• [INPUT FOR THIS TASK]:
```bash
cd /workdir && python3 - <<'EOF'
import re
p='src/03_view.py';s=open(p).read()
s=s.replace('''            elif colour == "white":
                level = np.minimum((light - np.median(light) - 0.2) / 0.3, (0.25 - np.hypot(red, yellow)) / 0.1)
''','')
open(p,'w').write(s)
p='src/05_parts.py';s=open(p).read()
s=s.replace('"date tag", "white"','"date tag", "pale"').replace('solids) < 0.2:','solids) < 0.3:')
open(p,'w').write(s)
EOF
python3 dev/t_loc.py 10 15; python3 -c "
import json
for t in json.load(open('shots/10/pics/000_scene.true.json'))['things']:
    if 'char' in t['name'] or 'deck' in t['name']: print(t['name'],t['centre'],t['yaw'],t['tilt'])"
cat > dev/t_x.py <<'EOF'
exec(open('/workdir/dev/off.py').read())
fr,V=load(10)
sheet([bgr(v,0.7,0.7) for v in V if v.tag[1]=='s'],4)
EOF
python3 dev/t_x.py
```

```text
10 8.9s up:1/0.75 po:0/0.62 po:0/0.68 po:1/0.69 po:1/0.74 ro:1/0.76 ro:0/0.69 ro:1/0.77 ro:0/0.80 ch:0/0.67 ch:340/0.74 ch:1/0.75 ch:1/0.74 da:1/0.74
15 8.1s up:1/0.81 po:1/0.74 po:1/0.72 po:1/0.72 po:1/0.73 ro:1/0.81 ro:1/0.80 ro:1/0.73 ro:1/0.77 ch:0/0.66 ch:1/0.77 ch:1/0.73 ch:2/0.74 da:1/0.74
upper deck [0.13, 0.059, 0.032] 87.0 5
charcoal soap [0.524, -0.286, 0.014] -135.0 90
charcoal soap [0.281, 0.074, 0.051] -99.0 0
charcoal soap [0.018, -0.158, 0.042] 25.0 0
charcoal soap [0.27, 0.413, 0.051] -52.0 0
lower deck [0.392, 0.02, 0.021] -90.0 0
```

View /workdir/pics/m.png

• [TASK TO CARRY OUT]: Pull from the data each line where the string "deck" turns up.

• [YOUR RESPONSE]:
    if 'char' in t['name'] or 'deck' in t['name']: print(t['name'],t['centre'],t['yaw'],t['tilt'])"
upper deck [0.13, 0.059, 0.032] 87.0 5
lower deck [0.392, 0.02, 0.021] -90.0 0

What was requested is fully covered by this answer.